For continuous outcomes, to make use of all data, we will impute missing measures of variance using established methods [
40]. To ensure our imputations do not bias our results, we will conduct a sensitivity analysis to examine the missing data under random, completely at random and non-random assumptions.
The transitivity assumption will be assessed visually to ensure that potential effect modifiers (e.g. patient age, comorbidities) are balanced on average across comparisons [
41]. We expect that transitivity will be valid if the common intervention used to compare different KT interventions indirectly is similar when it appears in different trials. Consistency of the entire network will be assessed with the design-by-treatment interaction model [
42]. If inconsistency is found within the network, the loop-specific approach will be used to assess local inconsistency of the loops within each network [
43]. If the assumption of transitivity is valid and the evidence forms a connected network, we will conduct a NMA using a Bayesian random-effects model.
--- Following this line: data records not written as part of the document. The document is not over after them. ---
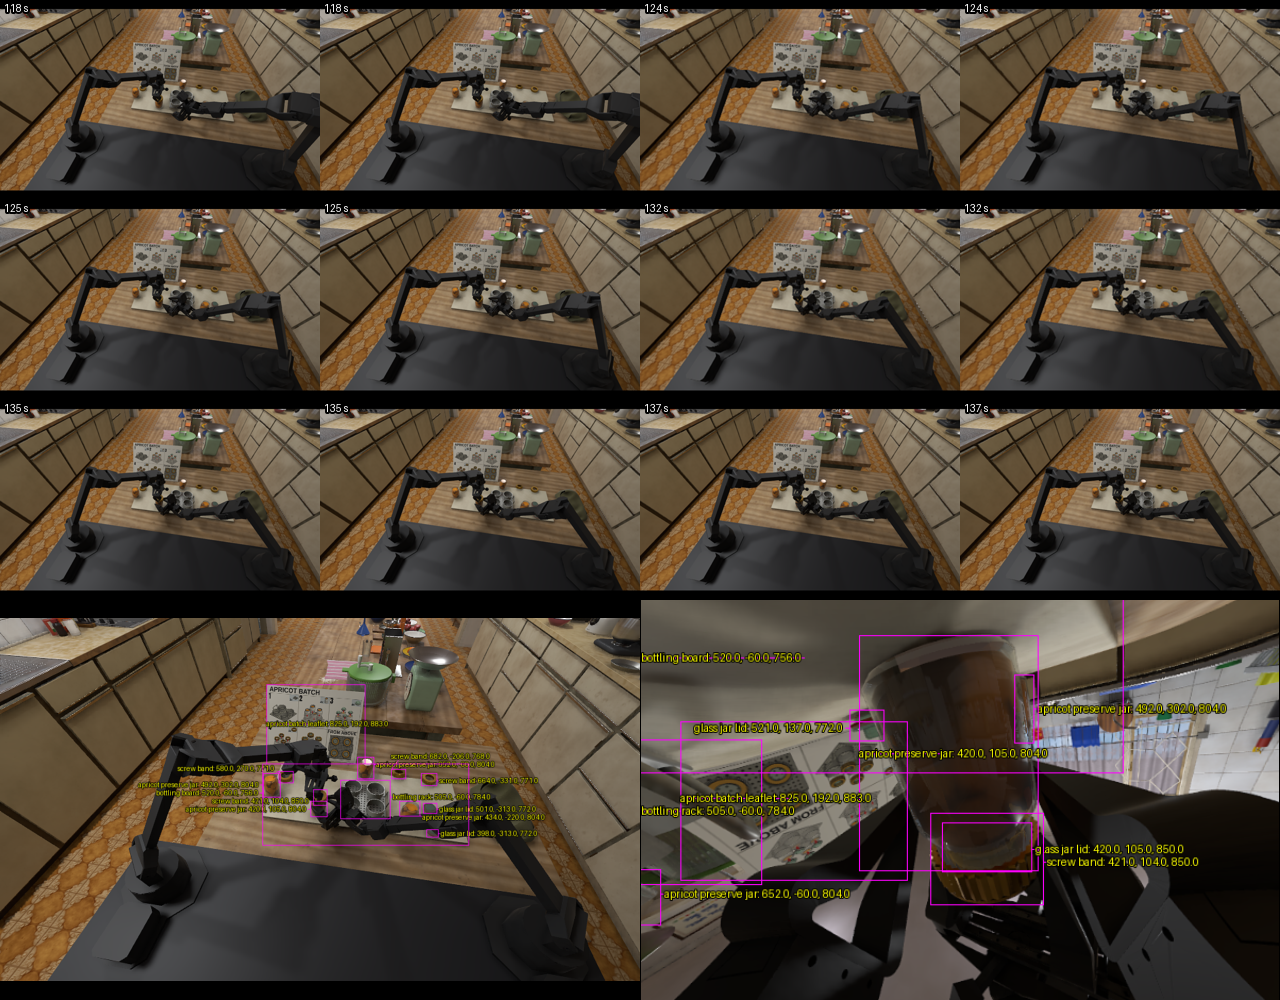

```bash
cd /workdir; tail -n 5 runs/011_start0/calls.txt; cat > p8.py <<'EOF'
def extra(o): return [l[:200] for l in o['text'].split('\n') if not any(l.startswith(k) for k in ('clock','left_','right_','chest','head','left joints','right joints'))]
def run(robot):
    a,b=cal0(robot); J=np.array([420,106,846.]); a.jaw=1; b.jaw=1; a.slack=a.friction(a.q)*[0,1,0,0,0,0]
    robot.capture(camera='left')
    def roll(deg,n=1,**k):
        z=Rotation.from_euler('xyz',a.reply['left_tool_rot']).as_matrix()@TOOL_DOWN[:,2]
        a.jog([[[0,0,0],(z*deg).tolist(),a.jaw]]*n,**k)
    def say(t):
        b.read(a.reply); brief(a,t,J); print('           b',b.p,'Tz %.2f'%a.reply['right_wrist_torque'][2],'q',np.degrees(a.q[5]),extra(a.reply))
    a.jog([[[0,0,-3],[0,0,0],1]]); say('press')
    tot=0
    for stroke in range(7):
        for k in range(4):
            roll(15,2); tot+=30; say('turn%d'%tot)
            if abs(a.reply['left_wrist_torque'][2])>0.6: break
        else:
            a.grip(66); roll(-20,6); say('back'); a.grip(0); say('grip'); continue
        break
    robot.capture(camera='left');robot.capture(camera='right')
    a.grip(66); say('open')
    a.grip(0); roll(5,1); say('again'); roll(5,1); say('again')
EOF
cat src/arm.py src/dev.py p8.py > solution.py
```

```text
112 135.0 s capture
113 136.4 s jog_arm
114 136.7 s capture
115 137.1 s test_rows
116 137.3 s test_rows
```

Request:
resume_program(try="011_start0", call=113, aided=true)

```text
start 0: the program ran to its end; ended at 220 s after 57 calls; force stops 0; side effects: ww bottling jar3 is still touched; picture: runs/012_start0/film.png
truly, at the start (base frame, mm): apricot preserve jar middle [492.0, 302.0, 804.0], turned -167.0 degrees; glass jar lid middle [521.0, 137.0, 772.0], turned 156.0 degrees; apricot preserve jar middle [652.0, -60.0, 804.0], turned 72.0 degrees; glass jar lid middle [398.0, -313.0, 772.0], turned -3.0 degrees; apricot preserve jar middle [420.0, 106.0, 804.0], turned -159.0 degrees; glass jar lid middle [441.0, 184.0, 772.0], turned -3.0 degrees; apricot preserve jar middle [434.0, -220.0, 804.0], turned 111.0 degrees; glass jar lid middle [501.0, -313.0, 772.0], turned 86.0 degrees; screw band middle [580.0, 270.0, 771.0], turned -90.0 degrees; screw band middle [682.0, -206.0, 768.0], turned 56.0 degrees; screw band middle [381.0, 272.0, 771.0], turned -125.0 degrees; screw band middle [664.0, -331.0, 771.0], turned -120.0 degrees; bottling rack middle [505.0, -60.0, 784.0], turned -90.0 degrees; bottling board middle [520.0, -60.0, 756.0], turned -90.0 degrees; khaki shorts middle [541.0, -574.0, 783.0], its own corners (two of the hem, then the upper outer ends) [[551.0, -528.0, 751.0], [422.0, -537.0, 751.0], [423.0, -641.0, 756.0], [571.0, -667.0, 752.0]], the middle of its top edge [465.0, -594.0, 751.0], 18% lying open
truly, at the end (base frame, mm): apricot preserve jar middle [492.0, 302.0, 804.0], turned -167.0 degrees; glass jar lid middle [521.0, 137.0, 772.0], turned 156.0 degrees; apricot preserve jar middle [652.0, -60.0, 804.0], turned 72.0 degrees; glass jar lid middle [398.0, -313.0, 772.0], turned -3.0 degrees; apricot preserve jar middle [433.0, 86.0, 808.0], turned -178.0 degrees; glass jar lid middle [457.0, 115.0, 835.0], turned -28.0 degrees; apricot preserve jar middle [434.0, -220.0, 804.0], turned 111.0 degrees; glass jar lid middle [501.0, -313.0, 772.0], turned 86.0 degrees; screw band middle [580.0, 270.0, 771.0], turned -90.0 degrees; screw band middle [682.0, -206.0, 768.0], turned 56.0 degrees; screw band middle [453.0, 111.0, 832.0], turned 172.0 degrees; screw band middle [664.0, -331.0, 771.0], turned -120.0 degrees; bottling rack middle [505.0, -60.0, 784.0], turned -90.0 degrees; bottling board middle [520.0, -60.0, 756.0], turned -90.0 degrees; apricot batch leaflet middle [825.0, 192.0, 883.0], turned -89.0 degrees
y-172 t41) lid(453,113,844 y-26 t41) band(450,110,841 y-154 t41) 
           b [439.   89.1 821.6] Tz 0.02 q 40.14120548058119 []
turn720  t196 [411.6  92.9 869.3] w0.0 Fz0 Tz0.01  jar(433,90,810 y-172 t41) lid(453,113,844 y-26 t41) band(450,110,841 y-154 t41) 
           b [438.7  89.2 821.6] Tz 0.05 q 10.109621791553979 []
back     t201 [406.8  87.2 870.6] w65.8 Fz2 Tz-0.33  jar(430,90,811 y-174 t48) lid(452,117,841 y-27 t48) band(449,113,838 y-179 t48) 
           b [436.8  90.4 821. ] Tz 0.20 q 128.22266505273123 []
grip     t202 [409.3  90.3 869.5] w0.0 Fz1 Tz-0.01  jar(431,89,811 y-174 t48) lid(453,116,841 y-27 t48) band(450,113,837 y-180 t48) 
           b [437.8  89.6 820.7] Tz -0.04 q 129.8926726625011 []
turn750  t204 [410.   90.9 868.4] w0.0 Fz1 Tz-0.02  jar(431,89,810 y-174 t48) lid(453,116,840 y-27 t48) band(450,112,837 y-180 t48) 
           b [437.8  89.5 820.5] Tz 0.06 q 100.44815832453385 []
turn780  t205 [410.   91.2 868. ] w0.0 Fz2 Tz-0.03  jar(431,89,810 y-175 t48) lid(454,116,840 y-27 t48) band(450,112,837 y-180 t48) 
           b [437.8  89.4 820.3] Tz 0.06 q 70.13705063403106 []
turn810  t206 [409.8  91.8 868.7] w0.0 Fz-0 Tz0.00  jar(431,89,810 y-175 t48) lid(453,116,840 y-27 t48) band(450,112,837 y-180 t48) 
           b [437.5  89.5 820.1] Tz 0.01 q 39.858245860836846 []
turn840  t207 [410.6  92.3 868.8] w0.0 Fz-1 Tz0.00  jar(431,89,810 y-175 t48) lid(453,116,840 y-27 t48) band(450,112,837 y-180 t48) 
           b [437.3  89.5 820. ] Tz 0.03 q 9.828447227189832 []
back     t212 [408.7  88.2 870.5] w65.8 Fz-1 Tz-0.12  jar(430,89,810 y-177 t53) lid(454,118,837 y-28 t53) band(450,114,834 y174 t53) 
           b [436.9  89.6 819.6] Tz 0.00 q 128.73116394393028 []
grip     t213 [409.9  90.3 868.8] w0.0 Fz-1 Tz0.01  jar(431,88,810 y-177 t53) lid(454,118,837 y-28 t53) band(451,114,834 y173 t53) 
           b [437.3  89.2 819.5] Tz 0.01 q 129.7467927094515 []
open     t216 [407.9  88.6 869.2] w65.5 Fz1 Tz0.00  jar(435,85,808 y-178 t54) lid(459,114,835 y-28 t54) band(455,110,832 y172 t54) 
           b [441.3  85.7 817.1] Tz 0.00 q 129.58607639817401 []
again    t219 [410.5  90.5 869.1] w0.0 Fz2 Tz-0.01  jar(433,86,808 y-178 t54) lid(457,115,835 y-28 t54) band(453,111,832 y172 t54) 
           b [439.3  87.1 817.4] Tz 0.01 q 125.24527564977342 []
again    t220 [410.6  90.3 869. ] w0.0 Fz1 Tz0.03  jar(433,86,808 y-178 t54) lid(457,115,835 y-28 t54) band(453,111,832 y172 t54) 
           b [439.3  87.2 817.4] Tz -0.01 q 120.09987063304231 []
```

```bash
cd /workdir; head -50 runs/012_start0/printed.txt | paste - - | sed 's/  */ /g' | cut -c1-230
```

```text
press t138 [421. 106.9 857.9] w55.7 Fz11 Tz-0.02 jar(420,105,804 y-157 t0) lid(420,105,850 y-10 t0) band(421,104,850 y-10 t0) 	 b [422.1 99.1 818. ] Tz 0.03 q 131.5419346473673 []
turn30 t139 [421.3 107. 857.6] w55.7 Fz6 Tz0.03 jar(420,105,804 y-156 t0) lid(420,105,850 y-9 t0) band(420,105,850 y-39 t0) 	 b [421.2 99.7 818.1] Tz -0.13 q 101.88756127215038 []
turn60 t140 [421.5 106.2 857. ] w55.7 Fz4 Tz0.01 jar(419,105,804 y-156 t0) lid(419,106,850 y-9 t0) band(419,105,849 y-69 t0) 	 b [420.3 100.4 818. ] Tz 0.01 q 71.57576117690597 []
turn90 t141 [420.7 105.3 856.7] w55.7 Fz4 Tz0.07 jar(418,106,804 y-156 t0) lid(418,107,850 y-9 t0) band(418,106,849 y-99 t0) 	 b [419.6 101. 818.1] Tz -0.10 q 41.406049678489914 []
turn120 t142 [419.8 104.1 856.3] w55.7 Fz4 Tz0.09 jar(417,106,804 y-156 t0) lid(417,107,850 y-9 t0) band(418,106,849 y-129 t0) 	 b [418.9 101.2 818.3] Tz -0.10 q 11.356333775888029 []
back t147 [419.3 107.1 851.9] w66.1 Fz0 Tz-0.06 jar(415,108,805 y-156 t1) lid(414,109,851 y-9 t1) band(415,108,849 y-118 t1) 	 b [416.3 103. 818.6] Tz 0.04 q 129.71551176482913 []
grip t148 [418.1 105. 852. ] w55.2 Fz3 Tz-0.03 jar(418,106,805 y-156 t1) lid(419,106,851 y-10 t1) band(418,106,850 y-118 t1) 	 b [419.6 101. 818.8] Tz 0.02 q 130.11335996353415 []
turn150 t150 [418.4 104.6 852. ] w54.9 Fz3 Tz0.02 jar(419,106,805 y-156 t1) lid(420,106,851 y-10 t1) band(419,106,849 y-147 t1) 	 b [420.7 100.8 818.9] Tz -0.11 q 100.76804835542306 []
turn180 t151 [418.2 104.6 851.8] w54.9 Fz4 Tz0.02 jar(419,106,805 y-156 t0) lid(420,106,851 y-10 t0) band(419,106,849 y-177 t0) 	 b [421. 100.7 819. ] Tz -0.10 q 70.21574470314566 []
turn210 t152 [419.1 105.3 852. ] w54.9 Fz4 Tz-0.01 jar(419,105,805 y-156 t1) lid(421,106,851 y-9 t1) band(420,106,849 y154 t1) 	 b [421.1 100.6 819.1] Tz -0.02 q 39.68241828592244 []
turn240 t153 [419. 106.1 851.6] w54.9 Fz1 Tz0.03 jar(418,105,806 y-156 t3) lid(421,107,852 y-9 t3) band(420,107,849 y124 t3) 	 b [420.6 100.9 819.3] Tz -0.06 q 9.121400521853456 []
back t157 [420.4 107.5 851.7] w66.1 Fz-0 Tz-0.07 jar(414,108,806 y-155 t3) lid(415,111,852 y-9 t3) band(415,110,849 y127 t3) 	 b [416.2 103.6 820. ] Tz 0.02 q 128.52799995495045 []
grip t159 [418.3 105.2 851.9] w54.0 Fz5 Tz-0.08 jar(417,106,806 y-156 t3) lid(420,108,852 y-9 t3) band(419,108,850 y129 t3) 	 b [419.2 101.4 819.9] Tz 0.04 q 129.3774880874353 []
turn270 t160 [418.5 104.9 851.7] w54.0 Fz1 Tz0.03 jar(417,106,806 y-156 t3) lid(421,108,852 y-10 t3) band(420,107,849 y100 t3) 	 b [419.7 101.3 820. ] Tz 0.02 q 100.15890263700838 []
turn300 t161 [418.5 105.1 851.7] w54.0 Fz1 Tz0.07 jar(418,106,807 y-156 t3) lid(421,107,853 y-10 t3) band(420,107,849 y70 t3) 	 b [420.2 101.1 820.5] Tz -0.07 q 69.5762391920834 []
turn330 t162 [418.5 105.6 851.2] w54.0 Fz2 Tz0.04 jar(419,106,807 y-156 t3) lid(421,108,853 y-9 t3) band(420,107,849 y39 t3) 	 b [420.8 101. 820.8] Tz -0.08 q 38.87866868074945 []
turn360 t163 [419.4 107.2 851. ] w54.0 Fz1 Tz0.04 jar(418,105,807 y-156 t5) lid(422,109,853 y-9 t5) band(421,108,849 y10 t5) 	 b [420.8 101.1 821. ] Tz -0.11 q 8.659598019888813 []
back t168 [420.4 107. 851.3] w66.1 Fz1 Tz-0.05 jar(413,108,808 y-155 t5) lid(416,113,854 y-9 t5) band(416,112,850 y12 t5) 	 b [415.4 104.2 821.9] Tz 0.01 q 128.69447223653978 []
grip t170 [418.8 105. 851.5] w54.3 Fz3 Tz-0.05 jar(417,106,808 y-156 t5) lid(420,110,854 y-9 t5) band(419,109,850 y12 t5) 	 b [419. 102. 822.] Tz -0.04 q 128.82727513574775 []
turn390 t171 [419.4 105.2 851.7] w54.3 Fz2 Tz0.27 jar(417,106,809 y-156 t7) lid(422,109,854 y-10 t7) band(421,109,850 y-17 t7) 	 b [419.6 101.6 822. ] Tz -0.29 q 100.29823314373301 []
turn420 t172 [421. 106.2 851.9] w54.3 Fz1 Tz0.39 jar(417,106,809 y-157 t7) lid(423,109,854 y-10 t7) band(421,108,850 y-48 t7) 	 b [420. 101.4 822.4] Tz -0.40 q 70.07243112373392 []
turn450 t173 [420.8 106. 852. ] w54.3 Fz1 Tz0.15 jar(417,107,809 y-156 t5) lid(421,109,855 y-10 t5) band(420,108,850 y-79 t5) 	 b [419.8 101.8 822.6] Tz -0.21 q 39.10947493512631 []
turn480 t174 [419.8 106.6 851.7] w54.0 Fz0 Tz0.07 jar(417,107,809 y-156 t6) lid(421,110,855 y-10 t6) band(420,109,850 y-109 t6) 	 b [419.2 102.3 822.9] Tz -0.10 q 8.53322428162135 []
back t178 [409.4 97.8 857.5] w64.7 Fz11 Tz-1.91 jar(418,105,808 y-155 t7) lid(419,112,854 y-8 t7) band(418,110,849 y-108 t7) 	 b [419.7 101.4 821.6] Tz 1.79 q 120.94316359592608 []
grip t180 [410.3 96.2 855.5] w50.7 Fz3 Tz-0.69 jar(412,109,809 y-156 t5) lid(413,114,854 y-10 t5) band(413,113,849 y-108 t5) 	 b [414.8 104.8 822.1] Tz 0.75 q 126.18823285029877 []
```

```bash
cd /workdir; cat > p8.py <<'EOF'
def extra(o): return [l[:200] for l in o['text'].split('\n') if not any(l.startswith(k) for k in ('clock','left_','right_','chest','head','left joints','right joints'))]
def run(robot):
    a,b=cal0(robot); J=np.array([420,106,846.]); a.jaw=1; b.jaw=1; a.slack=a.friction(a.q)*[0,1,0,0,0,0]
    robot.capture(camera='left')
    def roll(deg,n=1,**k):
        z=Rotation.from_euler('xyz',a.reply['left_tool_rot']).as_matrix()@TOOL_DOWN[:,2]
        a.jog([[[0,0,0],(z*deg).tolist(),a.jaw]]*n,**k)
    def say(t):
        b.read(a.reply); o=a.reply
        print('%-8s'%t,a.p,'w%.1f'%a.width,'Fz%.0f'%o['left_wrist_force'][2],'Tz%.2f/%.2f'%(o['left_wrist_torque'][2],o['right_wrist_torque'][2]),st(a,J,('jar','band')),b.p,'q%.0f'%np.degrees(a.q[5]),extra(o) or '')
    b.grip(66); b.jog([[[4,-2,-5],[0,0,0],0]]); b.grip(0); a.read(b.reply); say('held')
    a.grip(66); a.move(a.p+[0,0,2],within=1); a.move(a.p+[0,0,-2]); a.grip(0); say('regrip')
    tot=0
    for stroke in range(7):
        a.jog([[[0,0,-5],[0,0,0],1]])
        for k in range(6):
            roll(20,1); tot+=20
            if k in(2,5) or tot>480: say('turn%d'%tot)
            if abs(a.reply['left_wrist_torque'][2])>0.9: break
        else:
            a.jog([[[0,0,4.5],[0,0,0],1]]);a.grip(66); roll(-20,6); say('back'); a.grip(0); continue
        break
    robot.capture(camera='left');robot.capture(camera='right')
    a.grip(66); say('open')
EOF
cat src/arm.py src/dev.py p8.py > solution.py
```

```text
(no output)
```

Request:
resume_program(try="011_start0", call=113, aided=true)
Across all analyses, the summary intervention effects will be presented using the odds ratio or mean difference with the corresponding 95% credible intervals. Predictive intervals will also be reported for meta-analyses and NMA point estimates. We will assess model convergence using the Gelman-Rubin diagnostic and goodness of model fit [
44] will be assessed using the posterior residual deviance, the degree of heterogeneity, and the Deviance Information Criterion (DIC) [
45]. A well-fitting model has a residual deviance close to the number of data points. A difference of ≥ 3 units in DIC is considered important and the lowest DIC value implies the best fitting model. Mean ranks and the surface under the cumulative ranking curves (SUCRAs) will be used to derive a relative ranking of the KT interventions based on the NMA results [
46]. Rank-heat plots will be used to display the intervention rankings across multiple outcomes [
47].
Network subgroup and meta-regression analyses will be done to explore potential effect modifiers that impact transitivity or consistency assumptions when ten or more studies are available in the underlying outcome. If there are a sufficient number of studies, we will explore the following potential effect modifiers: sex, type of chronic disease, cluster of diseases (as reported in the studies such as diabetes and depression), severity of chronic diseases, care setting, and duration of follow-up. Sensitivity analysis will be done whereby we use data from the following studies in the NMA: (1) studies at low risk of bias based on the two components of our risk of bias assessment found to be of the greatest threat to study validity and (2) studies with high participant retention. Since the NMA is dependent on different priors for variance parameters included in the Bayesian approach, we will conduct a sensitivity analysis using vague priors [
48]. All analyses will be performed within OpenBUGS, except for the consistency assessment that will be conducted in Stata using the
network command [
49,
50]. To ensure reproducibility, code listings or citations providing guidance on the methods employed in this NMA will be available upon request.